After all, Rubio does not reject anything except the politics and optics of his prior attempt.  He doesn’t even try to pretend to claim that he’s recognized the folly of his prior plan.  The only problem, he says, is that the American people that weren’t ready for this.

As a reminder:  the Gang of 8 bill provided immediate legalization for all illegal immigrants except for hardened criminals.  The conditions set forth were really very minimal:  “paying taxes” generally meant “begin to collect tax refunds”, for instance.   The statement that there’d be a 10 year delay while enforcement mechanisms were put in place was fundamentally dishonest, given that there was, really, nothing at risk — the newly-legalized immigrants would have their work visas renewed, with no risk of cancellation, up until that point at which they were able to gain permanent residency.  The requirement to learn English was ill-defined, and there were hardship exemptions everywhere you looked.  I don’t remember the particulars about the fines, but it seems to me that they weren’t particularly burdensome, given that we’re talking about low-wage earners here.  (Yeah, I read the bill in detail but I can’t find the blog post in which I walked through these sections.)
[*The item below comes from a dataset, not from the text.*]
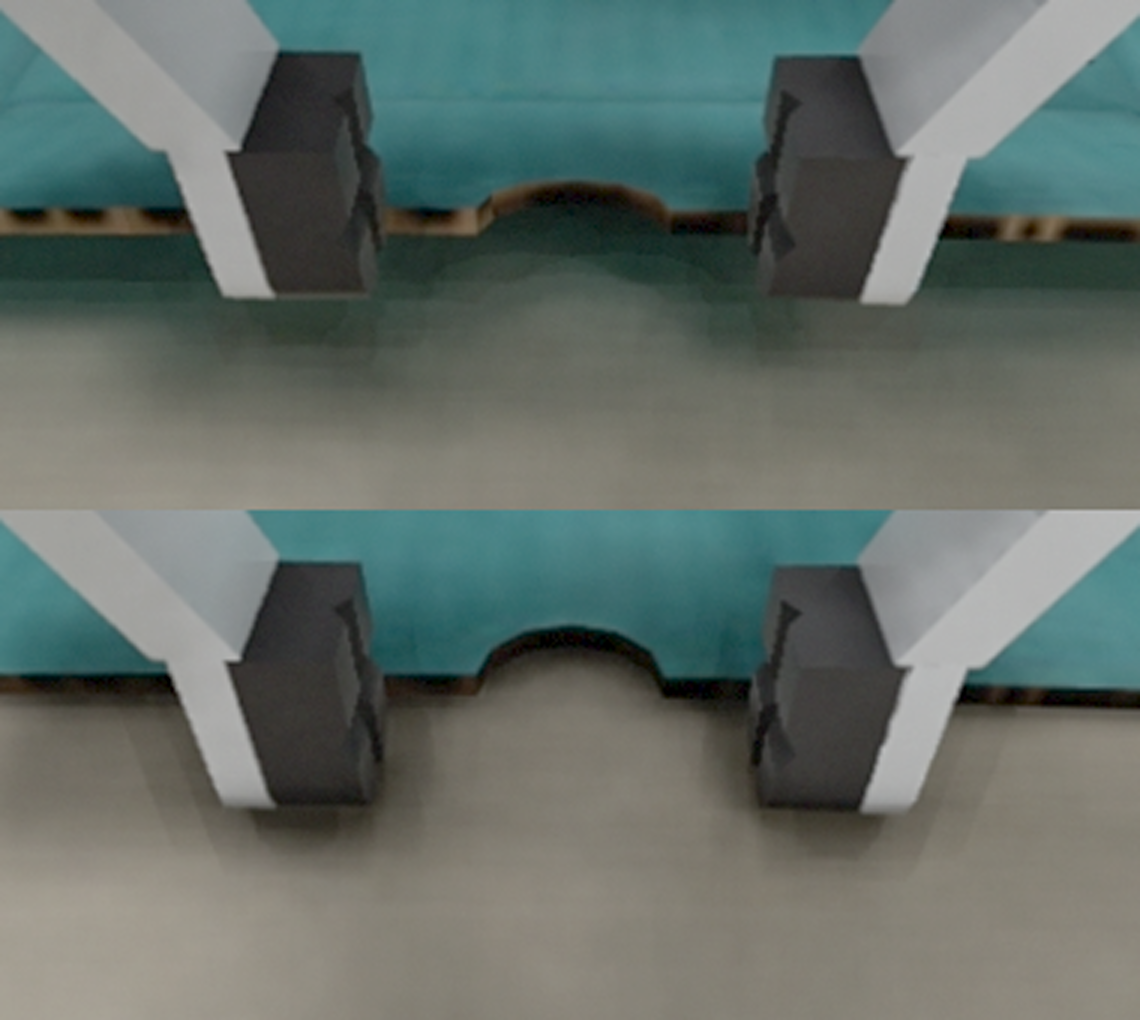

Rubio’s new proposal — to get to the same endpoint via a series of bills — doesn’t strike me as much of an improvement, if “series” is meant to imply that they are all passed within a relatively short time frame.  If a bill to implement e-verify is passed, but no effort is made to implement it before the legalization bill is passed — and the latter is implemented immediately — we’re not in any different a place than with the Go8 bill.  And Rubio’s repetition of the 10-year delay seems to suggest that it is during this time that the enforcement would be implemented (to the extent that Rubio’s and succeeding administrations choose to do so).

Again:  pass enforcement mechanisms first, punishing employers who use illegal immigrant labor, either with false papers or paid under the table.  Go after creators and users of forged IDs.  Allow employers to question documentation without being hauled up for discrimination.  Simultaneously, provide “true amnesty” (rather than mass legalization) in appropriate cases, such as spouses of US citizens, and allow legalization of limited numbers annually, of the most assimilated individuals/families, with strict caps and selectivity, and with intentional caps on total new arrivals from all categories, as well.  Require, not sign-off from government agencies, but documentation from credible sources that illegal immigration has been de facto eliminated, plus low unemployment and strong wage growth among low earners,  before these small annual caps on legalization are liberalized, but set some basic requirements in any case, rather than allowing even the greenest of new arrivals to stay.

Bottom line:  this is why people support Trump (even though his “open door” doesn’t sound much better).  They’re tired of these games.  And, in the end, of the supposedly-strong GOP bench, who’s left?